Bartos told Fact Check that for now, the inflation figures in the Mid-Year Economic and Fiscal Outlook, delivered in December 2019, are the official figures for inflation in Australia.

These figures are similar in magnitude to those published in the 2019-20 budget, though MYEFO doesn’t contain projections beyond 2020-21.

“So one caveat is that in the current economic climate the previously published inflation forecasts are out of date but we have not yet had an official update,” Bartos said.

But he noted that the ABC’s funding indexation is not indexed to the CPI, rather “it uses an ABS index that is a mix of wages and capital costs as its measure of inflation”.

“CPI is close enough, it’s what most readers think of when they think about inflation,” he added.

Anderson addressed the issue of ABC indexation in answer to a question at the National Press Club:

“Again, another mystery about how the indexation is derived and the indexation has been with the ABC since the mid-’80s, as with other agencies — how it’s derived, I can’t tell you. I heard of a phrase called ‘wacky six’. I don’t know what that means.
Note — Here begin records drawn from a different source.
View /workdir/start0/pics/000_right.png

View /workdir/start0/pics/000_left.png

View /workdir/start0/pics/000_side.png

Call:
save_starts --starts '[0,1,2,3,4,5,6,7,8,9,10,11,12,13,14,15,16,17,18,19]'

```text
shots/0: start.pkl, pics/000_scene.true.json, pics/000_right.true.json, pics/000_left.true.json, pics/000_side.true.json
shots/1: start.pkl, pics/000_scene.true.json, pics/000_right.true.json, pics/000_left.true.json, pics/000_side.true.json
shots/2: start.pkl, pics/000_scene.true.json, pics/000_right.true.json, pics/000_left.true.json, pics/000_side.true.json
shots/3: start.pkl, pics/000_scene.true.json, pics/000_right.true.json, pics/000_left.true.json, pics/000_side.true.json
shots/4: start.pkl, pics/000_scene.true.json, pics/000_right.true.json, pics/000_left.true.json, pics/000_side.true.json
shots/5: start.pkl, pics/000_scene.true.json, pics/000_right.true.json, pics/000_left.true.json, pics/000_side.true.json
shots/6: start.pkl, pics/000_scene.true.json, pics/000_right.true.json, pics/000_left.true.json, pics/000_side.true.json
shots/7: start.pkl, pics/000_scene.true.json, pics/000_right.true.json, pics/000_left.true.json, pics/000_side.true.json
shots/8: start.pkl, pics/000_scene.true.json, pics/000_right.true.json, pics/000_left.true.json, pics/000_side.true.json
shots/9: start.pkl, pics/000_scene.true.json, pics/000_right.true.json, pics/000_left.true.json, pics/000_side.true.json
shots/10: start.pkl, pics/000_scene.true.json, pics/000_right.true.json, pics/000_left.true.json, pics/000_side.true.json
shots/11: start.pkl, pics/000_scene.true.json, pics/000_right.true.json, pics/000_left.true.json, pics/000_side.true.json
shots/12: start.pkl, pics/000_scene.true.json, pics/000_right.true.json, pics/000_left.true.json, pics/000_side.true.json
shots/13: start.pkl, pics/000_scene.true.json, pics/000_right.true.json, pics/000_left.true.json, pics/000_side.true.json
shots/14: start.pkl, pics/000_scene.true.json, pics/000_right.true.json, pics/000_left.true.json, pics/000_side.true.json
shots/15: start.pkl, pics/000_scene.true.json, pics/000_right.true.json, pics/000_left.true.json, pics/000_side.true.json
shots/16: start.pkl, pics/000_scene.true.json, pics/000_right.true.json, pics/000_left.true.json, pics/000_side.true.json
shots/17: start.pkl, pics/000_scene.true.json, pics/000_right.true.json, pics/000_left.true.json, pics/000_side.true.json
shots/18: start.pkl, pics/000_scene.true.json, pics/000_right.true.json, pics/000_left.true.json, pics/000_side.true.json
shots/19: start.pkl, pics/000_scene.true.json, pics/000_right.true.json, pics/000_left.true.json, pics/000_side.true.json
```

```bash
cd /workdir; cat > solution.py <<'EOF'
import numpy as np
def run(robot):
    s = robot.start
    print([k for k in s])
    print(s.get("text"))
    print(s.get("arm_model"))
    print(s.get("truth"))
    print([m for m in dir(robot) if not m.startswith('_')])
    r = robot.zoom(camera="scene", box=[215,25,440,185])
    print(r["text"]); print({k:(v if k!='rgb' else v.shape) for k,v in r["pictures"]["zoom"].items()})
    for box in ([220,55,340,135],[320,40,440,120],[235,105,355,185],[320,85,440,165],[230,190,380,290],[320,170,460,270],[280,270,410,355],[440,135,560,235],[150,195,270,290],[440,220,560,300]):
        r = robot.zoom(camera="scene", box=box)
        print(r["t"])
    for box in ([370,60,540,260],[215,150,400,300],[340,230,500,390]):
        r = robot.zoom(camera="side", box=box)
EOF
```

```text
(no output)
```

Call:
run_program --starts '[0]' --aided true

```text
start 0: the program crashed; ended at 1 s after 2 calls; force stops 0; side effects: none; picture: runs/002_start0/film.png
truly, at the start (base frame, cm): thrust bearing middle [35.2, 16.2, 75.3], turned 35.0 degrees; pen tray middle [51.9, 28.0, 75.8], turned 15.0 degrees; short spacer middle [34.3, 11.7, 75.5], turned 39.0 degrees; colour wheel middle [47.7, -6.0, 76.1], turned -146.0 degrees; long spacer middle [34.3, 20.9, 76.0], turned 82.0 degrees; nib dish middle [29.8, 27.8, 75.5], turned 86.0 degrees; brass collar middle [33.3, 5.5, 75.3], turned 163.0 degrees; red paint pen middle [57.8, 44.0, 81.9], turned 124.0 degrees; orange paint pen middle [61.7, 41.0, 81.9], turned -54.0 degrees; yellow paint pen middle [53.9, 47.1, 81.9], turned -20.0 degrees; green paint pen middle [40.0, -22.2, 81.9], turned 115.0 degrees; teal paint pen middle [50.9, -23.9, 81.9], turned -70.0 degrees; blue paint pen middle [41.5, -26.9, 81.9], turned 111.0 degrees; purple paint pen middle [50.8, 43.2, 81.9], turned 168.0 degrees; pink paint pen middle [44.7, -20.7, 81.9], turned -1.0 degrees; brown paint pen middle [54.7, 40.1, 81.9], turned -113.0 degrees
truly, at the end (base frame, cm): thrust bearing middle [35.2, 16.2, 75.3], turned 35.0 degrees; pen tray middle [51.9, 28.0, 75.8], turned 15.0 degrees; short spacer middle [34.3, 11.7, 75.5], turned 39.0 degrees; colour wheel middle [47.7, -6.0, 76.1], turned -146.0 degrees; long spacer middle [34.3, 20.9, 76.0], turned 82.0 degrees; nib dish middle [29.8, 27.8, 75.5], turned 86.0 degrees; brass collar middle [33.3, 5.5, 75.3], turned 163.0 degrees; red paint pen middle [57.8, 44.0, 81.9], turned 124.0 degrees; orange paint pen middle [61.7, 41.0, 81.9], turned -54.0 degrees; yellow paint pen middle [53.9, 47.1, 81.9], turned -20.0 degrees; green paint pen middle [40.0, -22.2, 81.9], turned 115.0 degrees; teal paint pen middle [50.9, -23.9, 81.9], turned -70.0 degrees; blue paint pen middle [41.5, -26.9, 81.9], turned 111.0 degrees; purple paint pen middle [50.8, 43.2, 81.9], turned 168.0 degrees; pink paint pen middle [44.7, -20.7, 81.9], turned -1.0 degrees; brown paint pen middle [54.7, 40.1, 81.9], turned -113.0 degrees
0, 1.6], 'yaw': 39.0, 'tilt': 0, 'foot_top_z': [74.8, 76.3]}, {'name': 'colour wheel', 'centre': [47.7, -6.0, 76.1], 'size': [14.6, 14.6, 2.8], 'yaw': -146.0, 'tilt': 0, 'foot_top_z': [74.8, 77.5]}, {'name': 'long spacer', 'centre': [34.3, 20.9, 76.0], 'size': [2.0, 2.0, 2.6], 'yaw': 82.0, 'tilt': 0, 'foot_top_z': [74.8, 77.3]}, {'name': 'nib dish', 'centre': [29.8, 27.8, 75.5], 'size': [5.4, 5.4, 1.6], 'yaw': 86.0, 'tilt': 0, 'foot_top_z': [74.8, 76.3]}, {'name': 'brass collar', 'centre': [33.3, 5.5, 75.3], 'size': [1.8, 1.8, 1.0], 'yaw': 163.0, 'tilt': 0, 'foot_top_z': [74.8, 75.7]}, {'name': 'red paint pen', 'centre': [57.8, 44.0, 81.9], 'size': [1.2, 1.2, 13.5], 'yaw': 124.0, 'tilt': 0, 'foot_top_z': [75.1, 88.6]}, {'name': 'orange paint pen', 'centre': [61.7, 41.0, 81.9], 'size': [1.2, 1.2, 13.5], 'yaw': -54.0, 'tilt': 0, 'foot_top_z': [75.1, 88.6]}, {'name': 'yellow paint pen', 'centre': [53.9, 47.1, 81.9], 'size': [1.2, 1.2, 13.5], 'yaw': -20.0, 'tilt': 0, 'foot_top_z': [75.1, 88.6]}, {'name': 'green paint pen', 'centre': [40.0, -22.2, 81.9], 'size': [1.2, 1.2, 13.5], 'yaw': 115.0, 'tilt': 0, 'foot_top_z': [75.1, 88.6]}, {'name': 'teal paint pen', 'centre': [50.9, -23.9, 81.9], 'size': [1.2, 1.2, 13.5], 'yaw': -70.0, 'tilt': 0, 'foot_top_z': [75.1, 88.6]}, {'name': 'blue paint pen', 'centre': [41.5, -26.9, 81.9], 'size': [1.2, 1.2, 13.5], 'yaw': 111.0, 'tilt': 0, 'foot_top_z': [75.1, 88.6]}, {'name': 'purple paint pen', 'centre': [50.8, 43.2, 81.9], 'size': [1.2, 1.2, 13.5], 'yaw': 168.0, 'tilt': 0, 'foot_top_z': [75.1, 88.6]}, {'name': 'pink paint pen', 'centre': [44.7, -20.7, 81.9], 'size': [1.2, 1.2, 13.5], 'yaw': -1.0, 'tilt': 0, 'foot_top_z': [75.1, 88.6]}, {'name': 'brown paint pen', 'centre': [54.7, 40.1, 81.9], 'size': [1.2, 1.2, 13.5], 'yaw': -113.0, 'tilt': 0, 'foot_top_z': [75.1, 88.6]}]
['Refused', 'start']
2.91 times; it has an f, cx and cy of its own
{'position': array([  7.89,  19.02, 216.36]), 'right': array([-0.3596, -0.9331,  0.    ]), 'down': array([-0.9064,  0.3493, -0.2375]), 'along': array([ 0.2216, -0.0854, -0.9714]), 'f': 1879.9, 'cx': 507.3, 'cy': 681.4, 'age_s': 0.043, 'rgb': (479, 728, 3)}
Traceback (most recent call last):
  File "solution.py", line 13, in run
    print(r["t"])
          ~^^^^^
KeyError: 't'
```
But I do know that the indexation that has been applied to the ABC’s budget previously, and over time, is still not enough to cover what is the rising cost of the ABC and the activities that we have, in all the places that we do.”

Fact Check name checked

In defending his claim, Fletcher referred to a previous article written by RMIT ABC Fact Check to bolster his case.

In response to an interview with Opposition Leader Anthony Albanese by ABC presenter Patricia Karvelas, he tweeted:

“No, @PatsKarvelas, you cannot ‘call them cuts for this purpose’. Per your brethren at @ABCFactCheck: ‘Fact Check deems that an adjustment to future spending does not represent a “cut” when the overall level of spending continues to rise.'”

Fact Check has made clear its position on this issue of “cuts” over the years in a number of different pieces of work. In 2018, economics and finance editor Josh Gordon wrote about health spending:

“This is a simple function of demography and economics: as the population continues to swell, as we age, and as prices go up, so too does the level of spending required just to keep pace. Spending ever more is nothing to crow about if it’s just about maintaining existing standards.

“Take health care, for example. If the cost of providing a service such as health care is rising more rapidly than government spending on that service, spending in real terms would have fallen. This would not be a good outcome for the public, even with record funding.”

In the article to which the minister refers, Fact Check found then opposition leader Bill Shorten’s claim that Morrison cut $1.2 billion from the aged care budget was misleading.

This is because the overall level of Commonwealth funding for aged care continued to rise year-on-year in nominal terms, in real terms, and as a dollar amount per aged care resident per day.

ABC funding, however, does not meet these criteria, as it decreases year-on-year in real terms. It therefore can be, and should be, referred to as a cut.